I can take you on the next step of your journey, at very least. Haven’t seen Carolna in centuries! Too warm, taken all in all. But it’s winter there, almost, isn’t it? And I suppose I can endure the heat long enough to collect my wages. Are you ready to leave?”
“You can get over the mountains, then?” Peter asked him.
“We must fly through the mountain pass called Summer,” answered the Ice Dragon. “The air atop the eastern Snows is too thin to bear me so loaded with passengers. So thin, in fact, you’d fairly choke to death before I could get you to the lower lands.”
“Summer Pass,” volunteered Garley, “was impassable for horses or men afoot from the time of the first snow last autumn. Won’t open until springtime thaws, as usual, sirs.”
“We’ll fly medium high, then,” explained the Dragon. “Deep snows shall not hinder us!”
“But there
is
a limit,” he said, puffing wearily six hours later, “to what even an Ice Dragon can do in such unsettled weather.”
They’d left Old Place in midmorning, loaded with a picnic lunch and dinner rations provided by the lively lady of Old Place. For a while Murdan thought she was going to insist on going along—she was so concerned for the missing royal twin—but in the end her common sense prevailed and she sent them aloft with double-knit pullovers, extra warm socks, scarves, a bright smile, a blown kiss, and one last wave.
By midafternoon, as they approached the north-facing slope rising to Summer Pass, the sky had turned a dark, dismal gray again.
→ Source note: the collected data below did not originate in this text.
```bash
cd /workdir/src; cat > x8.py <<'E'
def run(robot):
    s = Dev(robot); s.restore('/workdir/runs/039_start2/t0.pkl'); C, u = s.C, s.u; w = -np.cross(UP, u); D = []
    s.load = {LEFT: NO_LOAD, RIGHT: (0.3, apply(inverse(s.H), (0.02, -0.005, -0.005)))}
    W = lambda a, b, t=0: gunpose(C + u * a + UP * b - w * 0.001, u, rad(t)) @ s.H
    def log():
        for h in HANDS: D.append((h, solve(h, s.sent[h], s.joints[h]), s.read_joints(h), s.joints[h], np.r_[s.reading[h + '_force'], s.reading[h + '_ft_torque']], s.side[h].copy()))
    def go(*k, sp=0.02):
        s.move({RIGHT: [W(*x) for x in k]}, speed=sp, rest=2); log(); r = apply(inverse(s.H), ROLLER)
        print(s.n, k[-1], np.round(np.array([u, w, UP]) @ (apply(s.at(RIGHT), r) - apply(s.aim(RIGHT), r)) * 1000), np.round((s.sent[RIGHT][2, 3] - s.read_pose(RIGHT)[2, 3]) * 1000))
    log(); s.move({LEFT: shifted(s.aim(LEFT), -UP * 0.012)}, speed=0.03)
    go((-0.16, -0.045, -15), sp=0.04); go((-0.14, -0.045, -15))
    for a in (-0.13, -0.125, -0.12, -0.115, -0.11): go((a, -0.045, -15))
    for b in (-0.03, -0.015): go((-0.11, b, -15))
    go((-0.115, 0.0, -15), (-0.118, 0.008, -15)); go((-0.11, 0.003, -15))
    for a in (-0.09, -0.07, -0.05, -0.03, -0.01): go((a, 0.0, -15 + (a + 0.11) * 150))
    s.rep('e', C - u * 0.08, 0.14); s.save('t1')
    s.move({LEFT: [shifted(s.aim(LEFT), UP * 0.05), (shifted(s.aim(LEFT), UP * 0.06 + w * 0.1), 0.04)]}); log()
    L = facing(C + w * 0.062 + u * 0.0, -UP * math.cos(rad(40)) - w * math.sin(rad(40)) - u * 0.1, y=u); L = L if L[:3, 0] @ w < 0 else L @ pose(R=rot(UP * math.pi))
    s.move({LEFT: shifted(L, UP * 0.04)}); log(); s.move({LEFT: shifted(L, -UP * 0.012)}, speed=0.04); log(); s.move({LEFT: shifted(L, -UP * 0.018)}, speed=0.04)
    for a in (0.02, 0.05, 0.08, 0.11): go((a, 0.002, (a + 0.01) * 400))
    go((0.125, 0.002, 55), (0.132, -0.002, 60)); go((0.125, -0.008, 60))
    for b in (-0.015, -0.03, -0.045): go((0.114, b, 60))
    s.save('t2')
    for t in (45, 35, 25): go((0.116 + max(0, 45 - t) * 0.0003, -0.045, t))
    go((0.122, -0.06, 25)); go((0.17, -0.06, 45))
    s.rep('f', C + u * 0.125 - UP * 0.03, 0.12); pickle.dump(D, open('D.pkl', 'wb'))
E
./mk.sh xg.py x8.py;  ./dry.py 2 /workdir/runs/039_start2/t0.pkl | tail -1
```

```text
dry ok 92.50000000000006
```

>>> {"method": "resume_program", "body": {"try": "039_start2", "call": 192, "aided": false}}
When they turned to begin ascending the pass itself, heavy, wet snow suddenly began to fall.
The air remained relatively warm. There was no wind to speak of, so the snow struck and clung—to the passengers’ clothes; to the Dragon’s back, head, and tail; and, most important, to his long silvery wings.
Try as he might to shake the freezing slush from all his surfaces, especially his wings, the snow fell faster than the Dragon could brush or shake it away, and within an hour it was weighing his body down so heavily that he began to sink toward the rugged ground some miles short of the summit of the pass.
“We’re certainly not going to make the top of the pass today,” he announced with a worried strain in his voice. “We’d better find a place to land and take some shelter. If this keeps up, I could crash. Even I!”